Okay, this is where I really hated it for him. Actually, I hated all of it. Morgan has worked very hard this summer. But those other kids? They also worked hard. And, at the end of the day, Morgan was rewarded with two cupcakes for his work. He didn't make his goal, those other children did. He needed to see that.

I reiterated to him that the point today was to make high scores and he didn't do it. That it didn't mean he was "stupid" or anything else, just that he didn't accomplish that one goal. He calmed down fairly quickly (for him) after I explained things. But this has been weighing on my mind.

I feel in my heart that I've done the right thing by not asking for an exception. I'm curious as to if the parents of the other who didn't get prizes did the same thing. Do we, as parents, really need to demand that children are always rewarded, even when goals are not met?

I had promised Morgan a reward this morning, before any of this happened, for all of his dedication and hard work this summer. I gave it to him after because that was fair and just. He could have balked at this whole experimental reading program we tried on him, but he didn't. But I had to wonder as we were picking out his "treat," was this even correct?

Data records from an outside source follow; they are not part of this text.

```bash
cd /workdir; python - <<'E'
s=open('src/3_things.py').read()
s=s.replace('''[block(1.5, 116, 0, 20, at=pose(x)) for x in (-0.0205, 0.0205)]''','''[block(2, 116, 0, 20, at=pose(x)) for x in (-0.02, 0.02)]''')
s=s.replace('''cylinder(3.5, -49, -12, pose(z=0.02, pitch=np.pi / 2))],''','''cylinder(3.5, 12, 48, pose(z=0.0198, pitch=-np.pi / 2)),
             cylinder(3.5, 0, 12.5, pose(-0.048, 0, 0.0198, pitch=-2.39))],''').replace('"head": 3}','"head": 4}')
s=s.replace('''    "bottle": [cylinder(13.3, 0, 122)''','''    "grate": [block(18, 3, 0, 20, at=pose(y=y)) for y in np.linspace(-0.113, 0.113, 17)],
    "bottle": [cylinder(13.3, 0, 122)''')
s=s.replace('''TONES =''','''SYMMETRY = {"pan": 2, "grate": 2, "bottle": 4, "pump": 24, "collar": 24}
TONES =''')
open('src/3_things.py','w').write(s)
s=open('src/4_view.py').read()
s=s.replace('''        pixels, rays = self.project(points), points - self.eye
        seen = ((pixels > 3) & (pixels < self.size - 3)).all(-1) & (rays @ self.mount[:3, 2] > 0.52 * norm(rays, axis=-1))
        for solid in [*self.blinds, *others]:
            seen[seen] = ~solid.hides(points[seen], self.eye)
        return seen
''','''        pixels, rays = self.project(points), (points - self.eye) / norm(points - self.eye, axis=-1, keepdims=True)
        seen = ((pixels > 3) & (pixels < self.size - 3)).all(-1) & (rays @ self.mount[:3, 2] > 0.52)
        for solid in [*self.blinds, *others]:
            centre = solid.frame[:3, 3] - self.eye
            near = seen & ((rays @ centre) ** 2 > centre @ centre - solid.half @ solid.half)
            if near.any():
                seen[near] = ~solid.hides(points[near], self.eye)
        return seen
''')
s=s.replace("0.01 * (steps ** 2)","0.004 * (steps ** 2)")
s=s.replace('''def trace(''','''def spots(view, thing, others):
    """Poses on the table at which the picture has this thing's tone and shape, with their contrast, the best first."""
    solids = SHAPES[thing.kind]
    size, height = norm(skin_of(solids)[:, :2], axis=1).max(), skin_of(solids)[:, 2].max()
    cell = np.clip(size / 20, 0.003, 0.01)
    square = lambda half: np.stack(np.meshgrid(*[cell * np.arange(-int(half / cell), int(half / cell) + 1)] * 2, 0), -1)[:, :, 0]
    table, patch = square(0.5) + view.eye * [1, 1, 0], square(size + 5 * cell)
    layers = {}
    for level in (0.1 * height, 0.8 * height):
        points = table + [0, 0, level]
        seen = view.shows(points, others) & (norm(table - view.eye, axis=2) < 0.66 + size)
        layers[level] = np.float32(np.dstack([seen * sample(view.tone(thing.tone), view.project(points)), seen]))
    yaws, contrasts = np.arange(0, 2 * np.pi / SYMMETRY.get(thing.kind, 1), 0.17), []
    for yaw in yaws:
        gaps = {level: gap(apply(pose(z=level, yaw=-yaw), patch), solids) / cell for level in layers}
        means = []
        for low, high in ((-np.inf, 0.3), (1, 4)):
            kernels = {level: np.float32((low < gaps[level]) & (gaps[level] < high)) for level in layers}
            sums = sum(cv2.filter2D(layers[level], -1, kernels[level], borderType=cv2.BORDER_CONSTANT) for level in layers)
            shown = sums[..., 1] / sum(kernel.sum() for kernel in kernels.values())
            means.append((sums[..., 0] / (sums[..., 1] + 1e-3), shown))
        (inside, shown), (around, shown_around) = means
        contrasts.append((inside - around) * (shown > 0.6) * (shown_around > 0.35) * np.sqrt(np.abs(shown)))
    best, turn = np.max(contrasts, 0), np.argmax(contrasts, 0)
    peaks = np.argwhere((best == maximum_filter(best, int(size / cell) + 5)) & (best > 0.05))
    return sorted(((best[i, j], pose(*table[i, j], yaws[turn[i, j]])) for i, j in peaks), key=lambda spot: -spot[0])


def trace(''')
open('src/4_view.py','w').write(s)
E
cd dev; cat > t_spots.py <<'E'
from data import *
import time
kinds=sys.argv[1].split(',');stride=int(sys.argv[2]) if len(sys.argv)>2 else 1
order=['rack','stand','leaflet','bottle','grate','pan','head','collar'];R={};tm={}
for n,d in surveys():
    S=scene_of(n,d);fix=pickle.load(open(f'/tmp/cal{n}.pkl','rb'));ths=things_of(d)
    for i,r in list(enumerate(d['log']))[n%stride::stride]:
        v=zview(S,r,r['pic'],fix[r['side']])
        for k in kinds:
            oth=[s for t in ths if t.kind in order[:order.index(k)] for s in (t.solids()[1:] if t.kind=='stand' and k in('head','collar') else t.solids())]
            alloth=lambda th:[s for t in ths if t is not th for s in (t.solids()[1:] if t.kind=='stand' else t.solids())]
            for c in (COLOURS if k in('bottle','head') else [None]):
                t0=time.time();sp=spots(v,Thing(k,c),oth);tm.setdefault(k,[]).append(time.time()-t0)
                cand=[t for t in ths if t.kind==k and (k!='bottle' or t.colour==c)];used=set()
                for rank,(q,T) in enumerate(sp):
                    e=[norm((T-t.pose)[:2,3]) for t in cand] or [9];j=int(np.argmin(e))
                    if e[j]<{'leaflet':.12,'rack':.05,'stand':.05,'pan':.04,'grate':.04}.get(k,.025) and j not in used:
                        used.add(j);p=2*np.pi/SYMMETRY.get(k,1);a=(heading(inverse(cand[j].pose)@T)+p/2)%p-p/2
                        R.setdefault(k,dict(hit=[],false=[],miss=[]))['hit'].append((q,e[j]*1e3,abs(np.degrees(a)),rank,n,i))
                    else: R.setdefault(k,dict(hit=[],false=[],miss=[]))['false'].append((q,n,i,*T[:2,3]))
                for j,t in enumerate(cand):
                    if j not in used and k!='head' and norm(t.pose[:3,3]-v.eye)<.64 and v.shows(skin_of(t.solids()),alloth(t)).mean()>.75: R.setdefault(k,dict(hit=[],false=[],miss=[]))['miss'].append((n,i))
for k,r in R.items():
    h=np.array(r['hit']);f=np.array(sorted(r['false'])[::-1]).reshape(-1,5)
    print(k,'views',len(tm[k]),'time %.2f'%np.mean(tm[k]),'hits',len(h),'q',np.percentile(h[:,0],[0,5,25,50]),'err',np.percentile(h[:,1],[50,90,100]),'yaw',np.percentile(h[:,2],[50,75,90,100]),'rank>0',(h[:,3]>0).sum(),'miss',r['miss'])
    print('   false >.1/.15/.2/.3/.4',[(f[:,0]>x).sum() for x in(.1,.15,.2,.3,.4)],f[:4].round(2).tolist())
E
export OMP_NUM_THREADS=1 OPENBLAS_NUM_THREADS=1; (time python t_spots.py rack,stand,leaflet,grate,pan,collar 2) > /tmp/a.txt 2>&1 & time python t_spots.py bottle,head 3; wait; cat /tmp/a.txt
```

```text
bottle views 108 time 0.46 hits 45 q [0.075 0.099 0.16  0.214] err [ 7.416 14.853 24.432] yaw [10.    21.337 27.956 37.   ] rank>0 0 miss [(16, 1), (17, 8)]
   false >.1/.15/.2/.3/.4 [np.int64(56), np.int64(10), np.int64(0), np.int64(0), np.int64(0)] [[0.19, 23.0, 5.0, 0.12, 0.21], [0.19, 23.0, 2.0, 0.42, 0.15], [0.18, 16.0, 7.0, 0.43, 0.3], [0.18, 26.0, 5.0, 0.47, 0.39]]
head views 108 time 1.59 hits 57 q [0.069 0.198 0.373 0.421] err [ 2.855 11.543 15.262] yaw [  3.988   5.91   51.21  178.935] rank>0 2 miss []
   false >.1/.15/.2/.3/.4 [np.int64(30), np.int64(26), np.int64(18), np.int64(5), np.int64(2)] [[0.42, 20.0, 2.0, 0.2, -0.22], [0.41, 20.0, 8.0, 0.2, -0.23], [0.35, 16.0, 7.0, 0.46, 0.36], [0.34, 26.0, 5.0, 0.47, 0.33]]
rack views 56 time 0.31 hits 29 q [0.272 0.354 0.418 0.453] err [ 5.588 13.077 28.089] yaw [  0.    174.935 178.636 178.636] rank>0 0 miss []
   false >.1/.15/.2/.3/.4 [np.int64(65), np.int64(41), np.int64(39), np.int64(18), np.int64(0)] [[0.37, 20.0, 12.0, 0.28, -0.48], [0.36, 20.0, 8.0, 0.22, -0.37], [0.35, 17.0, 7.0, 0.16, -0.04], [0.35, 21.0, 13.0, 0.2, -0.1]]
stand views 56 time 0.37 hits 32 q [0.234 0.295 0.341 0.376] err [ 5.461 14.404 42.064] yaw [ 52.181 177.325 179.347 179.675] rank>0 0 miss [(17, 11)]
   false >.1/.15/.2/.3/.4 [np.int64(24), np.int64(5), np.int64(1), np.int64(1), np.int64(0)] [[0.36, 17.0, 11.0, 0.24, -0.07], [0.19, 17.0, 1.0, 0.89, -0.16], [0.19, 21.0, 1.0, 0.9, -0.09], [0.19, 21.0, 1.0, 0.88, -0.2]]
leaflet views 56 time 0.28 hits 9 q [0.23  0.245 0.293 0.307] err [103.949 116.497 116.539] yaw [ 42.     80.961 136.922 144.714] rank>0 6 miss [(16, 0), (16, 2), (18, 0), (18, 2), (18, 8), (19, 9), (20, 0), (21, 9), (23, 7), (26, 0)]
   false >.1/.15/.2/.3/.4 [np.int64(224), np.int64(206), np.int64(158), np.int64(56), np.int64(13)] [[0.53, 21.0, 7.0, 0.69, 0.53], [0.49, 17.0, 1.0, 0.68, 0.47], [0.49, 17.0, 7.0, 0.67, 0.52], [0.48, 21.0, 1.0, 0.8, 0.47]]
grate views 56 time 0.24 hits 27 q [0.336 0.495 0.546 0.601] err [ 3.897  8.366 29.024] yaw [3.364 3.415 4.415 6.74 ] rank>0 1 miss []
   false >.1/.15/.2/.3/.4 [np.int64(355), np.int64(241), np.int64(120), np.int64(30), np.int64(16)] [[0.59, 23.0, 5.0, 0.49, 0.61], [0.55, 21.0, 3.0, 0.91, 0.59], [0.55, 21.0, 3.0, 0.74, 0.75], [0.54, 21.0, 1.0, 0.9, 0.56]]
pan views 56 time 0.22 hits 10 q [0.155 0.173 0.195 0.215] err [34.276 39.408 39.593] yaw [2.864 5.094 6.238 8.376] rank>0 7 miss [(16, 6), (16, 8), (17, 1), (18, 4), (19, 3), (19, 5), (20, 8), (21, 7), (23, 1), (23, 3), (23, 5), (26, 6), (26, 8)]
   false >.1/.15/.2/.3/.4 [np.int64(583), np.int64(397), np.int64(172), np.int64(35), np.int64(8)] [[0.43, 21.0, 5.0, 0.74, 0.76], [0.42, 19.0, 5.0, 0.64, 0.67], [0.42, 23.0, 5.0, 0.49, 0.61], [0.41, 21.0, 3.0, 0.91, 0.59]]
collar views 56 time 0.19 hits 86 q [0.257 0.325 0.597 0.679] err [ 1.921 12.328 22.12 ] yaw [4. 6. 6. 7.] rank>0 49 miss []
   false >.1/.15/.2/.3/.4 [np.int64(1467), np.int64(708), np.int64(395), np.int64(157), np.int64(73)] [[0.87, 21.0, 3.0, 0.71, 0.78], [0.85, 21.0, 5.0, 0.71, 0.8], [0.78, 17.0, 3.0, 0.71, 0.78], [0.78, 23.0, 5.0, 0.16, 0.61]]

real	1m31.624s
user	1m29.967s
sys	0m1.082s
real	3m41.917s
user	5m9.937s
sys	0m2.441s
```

Am I falling into the mold of parenting I dislike by teaching my son he'll be rewarded by doing something I fully expect him to do? Is this the same as paying him for grades (Which we don't do; Morgan makes good grades thanks to countless hours of tutoring and hard work on his part. He sometimes is rewarded for that, but we expect him to try his hardest- if that's Cs and Ds, so be it.).

What are your thoughts? How do your practice rewarding?